The national budget creates and guarantees nuclear capital, its profits and growth. So it guarantees nuclear energy and nuclear technology as a capitalist business; this includes dealing with the danger of nuclear energy as a “risk” and an experiment: nuclear fission and its chain reaction release enormous energy, radiation and fission products. In a reactor, the same technical principle as the A-bomb's destructive force is used, however “moderated,” i.e. the chain reaction is braked so that the released energy is regulated and usable, the radiation and fission products encased; this means, however, that radiation and fission products which are destructive to organic life are inevitable in the normal course of operation; if the brakes fail, the chain reaction is an inexorably destructive energy like a bomb; radiation destroys the encasing material and makes it into scrap metal. A nuclear state knows all this and handles it as an experiment in a double sense: a) nuclear energy is so important that it will take a chance on these dangers, which is why they are called “risks,” and b) it organizes the operation of the nuclear industry like a test drive, sees what happens and brings under control what it can. Each day of successful risk management at the same time elevates the risk through the radioactive contamination of the safeguard equipment and preserves the danger as increasing waste.

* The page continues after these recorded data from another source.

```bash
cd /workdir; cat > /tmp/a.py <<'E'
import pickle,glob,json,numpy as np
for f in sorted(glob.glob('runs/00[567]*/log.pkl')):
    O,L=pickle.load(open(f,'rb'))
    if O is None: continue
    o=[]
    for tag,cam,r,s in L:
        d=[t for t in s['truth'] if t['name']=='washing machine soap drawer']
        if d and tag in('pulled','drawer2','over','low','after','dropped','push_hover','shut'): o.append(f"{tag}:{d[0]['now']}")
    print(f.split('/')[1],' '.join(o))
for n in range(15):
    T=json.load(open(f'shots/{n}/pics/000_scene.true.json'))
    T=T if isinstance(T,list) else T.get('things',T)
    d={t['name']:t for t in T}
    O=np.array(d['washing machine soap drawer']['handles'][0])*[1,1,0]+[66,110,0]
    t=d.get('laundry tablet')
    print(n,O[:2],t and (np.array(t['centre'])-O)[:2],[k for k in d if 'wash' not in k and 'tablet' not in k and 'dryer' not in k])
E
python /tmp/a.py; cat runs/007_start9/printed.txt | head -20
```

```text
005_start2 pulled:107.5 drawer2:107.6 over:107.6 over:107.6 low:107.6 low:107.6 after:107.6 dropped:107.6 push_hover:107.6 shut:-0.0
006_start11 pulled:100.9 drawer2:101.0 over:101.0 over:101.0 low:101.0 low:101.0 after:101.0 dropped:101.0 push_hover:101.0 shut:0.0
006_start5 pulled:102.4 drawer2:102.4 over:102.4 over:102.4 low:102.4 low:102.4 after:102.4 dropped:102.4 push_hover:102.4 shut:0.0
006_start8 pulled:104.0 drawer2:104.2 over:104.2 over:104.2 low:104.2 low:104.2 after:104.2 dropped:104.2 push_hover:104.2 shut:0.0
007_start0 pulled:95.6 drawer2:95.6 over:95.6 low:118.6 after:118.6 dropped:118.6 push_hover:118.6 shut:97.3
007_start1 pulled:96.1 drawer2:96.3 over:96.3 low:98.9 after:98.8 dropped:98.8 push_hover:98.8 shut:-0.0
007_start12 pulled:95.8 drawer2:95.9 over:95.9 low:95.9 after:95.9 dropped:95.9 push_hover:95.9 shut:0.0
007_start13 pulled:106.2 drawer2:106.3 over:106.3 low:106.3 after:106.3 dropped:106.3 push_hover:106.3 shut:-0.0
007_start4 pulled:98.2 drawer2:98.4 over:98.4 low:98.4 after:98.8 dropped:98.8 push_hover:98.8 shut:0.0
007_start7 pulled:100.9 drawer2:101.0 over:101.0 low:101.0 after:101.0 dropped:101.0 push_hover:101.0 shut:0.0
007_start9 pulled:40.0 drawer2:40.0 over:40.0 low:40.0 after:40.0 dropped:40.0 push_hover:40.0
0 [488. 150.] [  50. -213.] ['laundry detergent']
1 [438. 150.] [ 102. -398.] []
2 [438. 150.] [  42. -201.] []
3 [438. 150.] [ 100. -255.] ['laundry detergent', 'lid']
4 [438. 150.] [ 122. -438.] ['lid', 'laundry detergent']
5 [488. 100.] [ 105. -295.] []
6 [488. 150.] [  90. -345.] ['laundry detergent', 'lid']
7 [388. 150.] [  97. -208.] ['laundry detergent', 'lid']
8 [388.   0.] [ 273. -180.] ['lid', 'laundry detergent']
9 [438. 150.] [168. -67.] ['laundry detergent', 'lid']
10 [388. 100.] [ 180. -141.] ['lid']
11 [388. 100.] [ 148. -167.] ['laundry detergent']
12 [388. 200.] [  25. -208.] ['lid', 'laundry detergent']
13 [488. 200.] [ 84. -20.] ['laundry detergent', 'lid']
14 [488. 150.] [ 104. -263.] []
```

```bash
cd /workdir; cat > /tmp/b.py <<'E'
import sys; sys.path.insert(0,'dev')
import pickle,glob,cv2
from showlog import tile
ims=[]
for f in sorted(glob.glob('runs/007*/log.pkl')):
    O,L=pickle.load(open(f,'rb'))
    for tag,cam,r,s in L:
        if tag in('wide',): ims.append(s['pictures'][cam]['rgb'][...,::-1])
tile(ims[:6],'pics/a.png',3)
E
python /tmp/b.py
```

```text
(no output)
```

The state carries out this incalculable danger and the certainty of harm for the capital location and its human resources as a calculation with its land and people. First, it claims its people and land as resources for national growth and its security policy: they are ultimately there to service growth and the nation; on the other hand, the state continually checks whether or not they are too damaged to function as a useful people, and it controls the damage if necessary with “limit values” and security measures; danger warnings to people are thus on the one hand superluous, on the other hand, the population also confuses them with being for their health.
With the nuclear energy program, the recklessness of the purpose of the growth of capital and the ruthlessness of the state to fight out this national goal in the state competition becomes a demand on the people which is calculated as a risk similar to war.
These are the gains which seem worth it for the state: 1. Mixed energy, including nuclear power, creates energy security; 2. exports of nuclear and other energy technologies take in/out the revenue of other nations; this is at the same time 3. power over the energy state basis of other nations, a dependency which states fight against. These are the energy-imperialistic calculations which the opposing calculations of anti-nuclear activists do not understand.
As harmless as wind energy and solar energy are dressed up as, for energy policy-makers they fulfil the same imperialistic use value qualities as nuclear energy: energy that has the geological good fortune of being available inside the nation and is purely a question of national technology, or in other words, the size of its capital. It is about a new energy security-weapon and indeed it is the same as a business on the world market. As to whether this adds up, capitalism decides whether wind energy is helpful! Another a mistake of the opponents of nuclear energy.